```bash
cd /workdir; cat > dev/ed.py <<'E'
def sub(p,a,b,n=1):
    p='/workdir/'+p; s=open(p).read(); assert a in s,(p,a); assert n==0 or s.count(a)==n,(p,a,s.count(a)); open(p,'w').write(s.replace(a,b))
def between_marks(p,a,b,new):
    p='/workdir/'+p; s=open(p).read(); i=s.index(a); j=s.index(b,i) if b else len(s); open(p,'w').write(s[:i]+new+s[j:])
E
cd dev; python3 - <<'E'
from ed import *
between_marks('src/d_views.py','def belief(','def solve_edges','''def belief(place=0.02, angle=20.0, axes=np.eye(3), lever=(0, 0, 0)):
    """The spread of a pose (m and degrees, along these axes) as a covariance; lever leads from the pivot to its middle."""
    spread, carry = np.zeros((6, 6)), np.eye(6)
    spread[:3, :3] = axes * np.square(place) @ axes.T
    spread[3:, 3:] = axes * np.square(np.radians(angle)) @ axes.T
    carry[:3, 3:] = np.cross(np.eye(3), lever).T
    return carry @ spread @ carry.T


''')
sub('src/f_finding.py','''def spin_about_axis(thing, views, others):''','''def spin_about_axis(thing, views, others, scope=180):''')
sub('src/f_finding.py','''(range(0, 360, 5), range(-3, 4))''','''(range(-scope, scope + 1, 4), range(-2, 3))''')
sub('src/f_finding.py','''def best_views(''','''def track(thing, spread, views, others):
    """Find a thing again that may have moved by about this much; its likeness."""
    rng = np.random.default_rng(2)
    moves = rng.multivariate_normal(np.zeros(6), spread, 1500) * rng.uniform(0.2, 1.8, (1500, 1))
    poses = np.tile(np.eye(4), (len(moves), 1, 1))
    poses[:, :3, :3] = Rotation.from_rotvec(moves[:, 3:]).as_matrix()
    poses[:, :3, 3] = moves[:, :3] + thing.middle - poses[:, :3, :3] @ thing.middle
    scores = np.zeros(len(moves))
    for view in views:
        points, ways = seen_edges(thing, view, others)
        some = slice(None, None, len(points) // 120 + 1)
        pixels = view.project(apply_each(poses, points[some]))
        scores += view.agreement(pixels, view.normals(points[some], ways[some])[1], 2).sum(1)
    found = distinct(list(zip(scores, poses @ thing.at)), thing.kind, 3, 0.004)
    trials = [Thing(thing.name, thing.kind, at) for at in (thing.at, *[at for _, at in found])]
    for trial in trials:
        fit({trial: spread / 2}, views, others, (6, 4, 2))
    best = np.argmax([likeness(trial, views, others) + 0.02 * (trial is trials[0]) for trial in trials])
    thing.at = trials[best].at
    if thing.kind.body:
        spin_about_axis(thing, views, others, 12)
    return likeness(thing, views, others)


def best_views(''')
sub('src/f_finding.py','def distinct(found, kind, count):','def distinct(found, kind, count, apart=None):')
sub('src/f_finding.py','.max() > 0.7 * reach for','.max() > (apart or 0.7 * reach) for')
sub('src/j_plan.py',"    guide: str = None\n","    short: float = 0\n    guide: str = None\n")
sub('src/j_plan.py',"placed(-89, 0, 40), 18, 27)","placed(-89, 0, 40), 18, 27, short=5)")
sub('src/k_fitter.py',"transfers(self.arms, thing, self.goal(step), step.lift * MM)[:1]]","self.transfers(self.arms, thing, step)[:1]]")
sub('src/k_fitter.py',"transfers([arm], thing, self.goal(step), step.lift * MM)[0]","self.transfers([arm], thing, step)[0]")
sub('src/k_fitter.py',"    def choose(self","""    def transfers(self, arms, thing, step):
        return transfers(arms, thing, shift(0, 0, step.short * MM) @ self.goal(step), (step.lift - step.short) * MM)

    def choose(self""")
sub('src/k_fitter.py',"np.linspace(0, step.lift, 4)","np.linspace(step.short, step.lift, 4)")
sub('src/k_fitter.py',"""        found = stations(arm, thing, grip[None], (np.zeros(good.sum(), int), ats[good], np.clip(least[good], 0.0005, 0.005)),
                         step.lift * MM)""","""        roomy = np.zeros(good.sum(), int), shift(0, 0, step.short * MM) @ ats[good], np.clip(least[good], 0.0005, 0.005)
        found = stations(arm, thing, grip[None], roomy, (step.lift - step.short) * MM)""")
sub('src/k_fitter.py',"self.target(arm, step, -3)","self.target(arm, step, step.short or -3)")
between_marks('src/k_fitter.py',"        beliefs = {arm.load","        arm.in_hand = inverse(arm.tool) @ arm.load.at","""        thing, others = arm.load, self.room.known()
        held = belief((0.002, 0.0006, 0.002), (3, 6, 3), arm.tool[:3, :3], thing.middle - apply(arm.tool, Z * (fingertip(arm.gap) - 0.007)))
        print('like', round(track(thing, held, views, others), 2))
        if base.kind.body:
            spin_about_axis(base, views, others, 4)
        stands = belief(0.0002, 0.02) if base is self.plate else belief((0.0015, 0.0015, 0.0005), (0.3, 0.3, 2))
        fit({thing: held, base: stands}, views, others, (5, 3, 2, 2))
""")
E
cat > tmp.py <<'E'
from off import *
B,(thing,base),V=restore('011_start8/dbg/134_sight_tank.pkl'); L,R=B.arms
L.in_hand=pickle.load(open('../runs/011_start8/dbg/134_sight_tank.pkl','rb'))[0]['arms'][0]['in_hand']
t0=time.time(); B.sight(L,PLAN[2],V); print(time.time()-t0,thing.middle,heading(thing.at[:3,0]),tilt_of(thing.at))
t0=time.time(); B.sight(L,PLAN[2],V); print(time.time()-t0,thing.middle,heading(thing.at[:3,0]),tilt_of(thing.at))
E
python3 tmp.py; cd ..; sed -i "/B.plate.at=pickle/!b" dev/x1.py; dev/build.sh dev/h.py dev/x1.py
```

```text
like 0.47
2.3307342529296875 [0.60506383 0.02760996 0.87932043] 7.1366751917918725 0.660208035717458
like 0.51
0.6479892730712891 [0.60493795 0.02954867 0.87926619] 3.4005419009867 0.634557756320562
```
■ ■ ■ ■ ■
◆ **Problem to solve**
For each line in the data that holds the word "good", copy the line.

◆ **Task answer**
sub('src/k_fitter.py',"""        found = stations(arm, thing, grip[None], (np.zeros(good.sum(), int), ats[good], np.clip(least[good], 0.0005, 0.005)),
                         step.lift * MM)""","""        roomy = np.zeros(good.sum(), int), shift(0, 0, step.short * MM) @ ats[good], np.clip(least[good], 0.0005, 0.005)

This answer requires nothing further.